Certain UEs may utilize all of the components shown in FIG. 5, or
only a subset of the components. The level of integration between
the components may vary from one UE to another UE. Further, certain
UEs may contain multiple instances of a component, such as multiple
processors, memories, transceivers, transmitters, receivers, etc.
In particular embodiment, the UE 500 may be the UE described in
FIG. 3.
[0110] In FIG. 5, processing circuitry 501 may be configured to
process computer instructions and data. Processing circuitry 501
may be configured to implement any sequential state machine
operative to execute machine instructions stored as
machine-readable computer programs in the memory, such as one or
more hardware-implemented state machines (e.g., in discrete logic,
FPGA, ASIC, etc.); programmable logic together with appropriate
firmware; one or more stored program, general-purpose processors,
such as a microprocessor or Digital Signal Processor (DSP),
together with appropriate software; or any combination of the
above.

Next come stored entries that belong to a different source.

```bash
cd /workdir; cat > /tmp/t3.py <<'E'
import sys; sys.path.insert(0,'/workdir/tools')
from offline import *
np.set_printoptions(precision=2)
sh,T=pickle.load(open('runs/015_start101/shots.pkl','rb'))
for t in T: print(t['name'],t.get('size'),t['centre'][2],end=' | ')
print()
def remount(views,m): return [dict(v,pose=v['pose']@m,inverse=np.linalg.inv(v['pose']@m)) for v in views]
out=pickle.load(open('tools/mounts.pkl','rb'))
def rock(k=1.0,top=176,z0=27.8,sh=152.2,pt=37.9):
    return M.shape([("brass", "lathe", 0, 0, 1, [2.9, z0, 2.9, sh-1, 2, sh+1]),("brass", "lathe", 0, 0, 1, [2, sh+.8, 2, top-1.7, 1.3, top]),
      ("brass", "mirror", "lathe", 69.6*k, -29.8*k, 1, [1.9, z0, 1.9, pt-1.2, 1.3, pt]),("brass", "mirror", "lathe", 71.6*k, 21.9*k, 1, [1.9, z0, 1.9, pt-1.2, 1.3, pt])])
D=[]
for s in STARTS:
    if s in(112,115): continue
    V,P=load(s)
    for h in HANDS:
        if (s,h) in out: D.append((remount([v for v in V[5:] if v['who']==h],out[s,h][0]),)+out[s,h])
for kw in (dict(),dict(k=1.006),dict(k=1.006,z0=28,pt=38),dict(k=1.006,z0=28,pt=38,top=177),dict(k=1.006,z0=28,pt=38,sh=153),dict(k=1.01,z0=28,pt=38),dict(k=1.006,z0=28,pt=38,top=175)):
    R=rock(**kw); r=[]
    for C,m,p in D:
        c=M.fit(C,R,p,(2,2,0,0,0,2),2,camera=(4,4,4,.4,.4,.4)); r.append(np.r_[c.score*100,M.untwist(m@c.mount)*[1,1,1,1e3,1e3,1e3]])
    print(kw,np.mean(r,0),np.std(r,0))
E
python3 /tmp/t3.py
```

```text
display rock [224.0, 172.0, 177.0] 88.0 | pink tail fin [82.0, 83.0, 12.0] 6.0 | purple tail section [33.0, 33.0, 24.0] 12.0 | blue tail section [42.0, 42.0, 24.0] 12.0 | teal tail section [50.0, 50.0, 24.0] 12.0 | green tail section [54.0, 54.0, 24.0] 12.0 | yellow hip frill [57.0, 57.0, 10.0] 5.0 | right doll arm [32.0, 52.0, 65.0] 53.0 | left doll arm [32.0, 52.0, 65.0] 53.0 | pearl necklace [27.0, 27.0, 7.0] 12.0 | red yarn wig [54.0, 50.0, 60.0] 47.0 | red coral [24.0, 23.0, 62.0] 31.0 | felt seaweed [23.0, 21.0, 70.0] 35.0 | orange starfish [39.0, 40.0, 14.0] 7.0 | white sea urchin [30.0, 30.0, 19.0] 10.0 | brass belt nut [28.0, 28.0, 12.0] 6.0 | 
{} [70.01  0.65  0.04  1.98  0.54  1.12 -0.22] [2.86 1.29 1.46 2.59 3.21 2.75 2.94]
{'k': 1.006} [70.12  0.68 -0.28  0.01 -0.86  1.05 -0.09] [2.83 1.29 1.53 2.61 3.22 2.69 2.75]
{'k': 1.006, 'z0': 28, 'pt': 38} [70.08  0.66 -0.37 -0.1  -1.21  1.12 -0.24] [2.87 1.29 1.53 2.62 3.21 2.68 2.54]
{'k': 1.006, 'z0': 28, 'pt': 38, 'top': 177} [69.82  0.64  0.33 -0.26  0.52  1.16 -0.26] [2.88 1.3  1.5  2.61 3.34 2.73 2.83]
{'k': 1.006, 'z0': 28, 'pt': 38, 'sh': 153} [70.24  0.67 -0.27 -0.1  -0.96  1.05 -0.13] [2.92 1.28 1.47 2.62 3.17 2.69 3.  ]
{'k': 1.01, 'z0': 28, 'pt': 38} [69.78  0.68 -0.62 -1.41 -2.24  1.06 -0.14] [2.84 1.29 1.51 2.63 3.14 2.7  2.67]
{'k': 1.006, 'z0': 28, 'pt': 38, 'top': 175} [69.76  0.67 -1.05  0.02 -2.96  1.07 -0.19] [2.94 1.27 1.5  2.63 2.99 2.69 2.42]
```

For example, the processing circuitry 501 may include two
central processing units (CPUs). Data may be information in a form
suitable for use by a computer. In certain embodiment, processing
circuitry 501 may perform a method which is further illustrated in
FIG. 14.
[0111] In the depicted embodiment, input/output interface 505 may
be configured to provide a communication interface to an input
device, output device, or input and output device. UE 500 may be
configured to use an output device via input/output interface 505.
An output device may use the same type of interface port as an
input device. For example, a USB port may be used to provide input
to and output from UE 500. The output device may be a speaker, a
sound card, a video card, a display, a monitor, a printer, an
actuator, an emitter, a smartcard, another output device, or any
combination thereof. UE 500 may be configured to use an input
device via input/output interface 505 to allow a user to capture
information into UE 500. The input device may include a
touch-sensitive or presence-sensitive display, a camera (e.g., a
digital camera, a digital video camera, a web camera, etc.), a
microphone, a sensor, a mouse, a trackball, a directional pad, a
trackpad, a scroll wheel, a smartcard, and the like. The
presence-sensitive display may include a capacitive or resistive
touch sensor to sense input from a user. A sensor may be, for
instance, an accelerometer, a gyroscope, a tilt sensor, a force
sensor, a magnetometer, an optical sensor, a proximity sensor,
another like sensor, or any combination thereof. For example, the
input device may be an accelerometer, a magnetometer, a digital
camera, a microphone, and an optical sensor.
[0112] In FIG. 5, RF interface 509 may be configured to provide a
communication interface to RF components such as a transmitter, a
receiver, and an antenna. Network connection interface 511 may be
configured to provide a communication interface to network 543a.
Network 543a may encompass wired and/or wireless networks such as a
local-area network (LAN), a wide-area network (WAN), a computer
network, a wireless network, a telecommunications network, another
like network or any combination thereof. For example, network 543a
may comprise a Wi-Fi network. Network connection interface 511 may
be configured to include a receiver and a transmitter interface
used to communicate with one or more other devices over a
communication network according to one or more communication
protocols, such as Ethernet, TCP/IP, SONET, ATM, or the like.
Network connection interface 511 may implement receiver and
transmitter functionality appropriate to the communication network
links (e.g., optical, electrical, and the like). The transmitter
and receiver functions may share circuit components, software or
firmware, or alternatively may be implemented separately.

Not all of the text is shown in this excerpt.